Pero he aquí la trampa del comunista: morir por la racionalidad que nos hace humanos, juntos en una experiencia del común, no es morir en absoluto. Platón en su República exponía una teoría demencial, pero brillante: si existiera en el mundo un ejército de amantes, en el cual el emparejamiento no se concibiera y los individuos se poseyeran de manera comunitaria, dicho ejército sería invencible. Los héroes míticos griegos habrían dado ejemplo de cómo la defensa del amado o su venganza otorgan al guerrero un furor imparable… y cuánto más invencible sería un ejército donde dicho furor se desatara ante el peligro o la muerte de uno solo de sus componentes.

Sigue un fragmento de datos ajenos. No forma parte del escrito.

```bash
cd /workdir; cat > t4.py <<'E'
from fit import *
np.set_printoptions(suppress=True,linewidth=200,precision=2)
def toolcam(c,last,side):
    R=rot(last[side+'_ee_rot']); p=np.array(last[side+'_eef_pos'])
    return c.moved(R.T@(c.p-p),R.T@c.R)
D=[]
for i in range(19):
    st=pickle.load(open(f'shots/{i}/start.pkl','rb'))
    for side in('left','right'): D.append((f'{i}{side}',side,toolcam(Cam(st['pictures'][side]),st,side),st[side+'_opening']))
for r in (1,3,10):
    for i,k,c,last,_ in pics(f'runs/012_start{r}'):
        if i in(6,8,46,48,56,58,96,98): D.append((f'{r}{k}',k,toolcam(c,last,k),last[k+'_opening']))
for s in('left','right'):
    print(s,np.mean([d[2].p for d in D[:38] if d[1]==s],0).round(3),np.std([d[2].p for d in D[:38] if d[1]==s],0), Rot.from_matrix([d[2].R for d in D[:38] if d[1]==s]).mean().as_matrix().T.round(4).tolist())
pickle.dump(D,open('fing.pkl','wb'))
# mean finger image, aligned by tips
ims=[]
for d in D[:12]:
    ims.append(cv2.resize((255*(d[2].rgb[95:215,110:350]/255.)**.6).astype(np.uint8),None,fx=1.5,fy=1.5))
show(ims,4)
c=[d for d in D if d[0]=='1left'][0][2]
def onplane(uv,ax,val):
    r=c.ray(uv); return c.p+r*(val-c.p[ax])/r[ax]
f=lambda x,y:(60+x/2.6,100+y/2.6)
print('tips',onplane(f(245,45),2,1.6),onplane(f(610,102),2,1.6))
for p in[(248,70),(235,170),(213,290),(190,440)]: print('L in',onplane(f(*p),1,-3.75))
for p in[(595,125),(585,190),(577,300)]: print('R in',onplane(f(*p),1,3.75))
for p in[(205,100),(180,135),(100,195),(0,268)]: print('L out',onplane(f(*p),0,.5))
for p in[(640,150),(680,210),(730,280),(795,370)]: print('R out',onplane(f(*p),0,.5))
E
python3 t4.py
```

Lo que Platón imaginaba a partir del mito homérico, podemos nosotros imaginarlo a partir de una imagen cultural contemporánea: el muerto viviente. En efecto, todos los relatos de zombis comparten una idea central con la fantasía platónica: la “enfermedad” de la inmortalidad (del furor inquebrantable más allá del riesgo y de la muerte) se transmite por medio del amor, puesto que, como bien sabemos desde Freud, devorar y hacerse devorar son vías alternativas para la realización de una pulsión, evidentemente sexual. Y eso mismo, la unión solidaria e inquebrantable de los muertos-no-muertos, los convierte en un ejército imparable. Esa fuerza colectiva es la fuerza del comunismo. Y si algo caracteriza al comunista auténtico es precisamente la convicción de que la crítica y la emancipación frente a la realidad existente salen fortalecidas contra todos los reveses de la historia. El verdadero comunista no deja de serlo cuando la revolución es traicionada, cuando los hombres no dan la talla en la lucha, cuando los compañeros caen. Y precisamente por ello su imagen es tan terrible: pues, como el muerto viviente, exige que por nuestro bienestar y nuestra felicidad renunciemos al pequeño tesoro de nuestro Yo maravilloso, juguetón y narcisista. Sin embargo, si después de todo podemos aprender algo de las películas de zombis, es que la única manera de salvaguardar la individualidad pasa por la aniquilación de la colectividad, el miedo de los infectados, la desconfianza respecto a los compañeros casuales de ruta (que también tienen sus propios intereses egoístas), y el pensamiento constante de la muerte. Un zombi, sin embargo, jamás piensa en la muerte.
Una reflexión final. Si el zombi es el ser libre de muerte (pero no en la inmortalidad personal que promete la cultura narcisista bajo el capitalismo), ¿por qué es al mismo tiempo una figura terrorífica? La respuesta no es obvia. Al aspecto terrible del muerto-no muerto subyace otra forma de horror más profunda, el miedo a la irrepresentable multiplicidad (la “multitud” espinozista) en su eternidad colectiva, que es un temor fascinado, experiencia análoga a la de aquello que Kant llamaba lo sublime. Y, precisamente, eso es lo que el comunismo tiene en común con las masas y las colectividades inabarcables. Lo que la masa es en el espacio, lo es el comunismo en el tiempo: una figura apenas imaginable, borrosa, una representación de lo irrepresentable, de una magnitud sin límites. Esa representación de lo irrepresentable es el nombre “Espartaco” en la famosa escena de la película (“yo soy Espartaco”), es la masa enfurecida de muertos vivientes en el subgénero de zombis, o es, también, el nombre comunismo.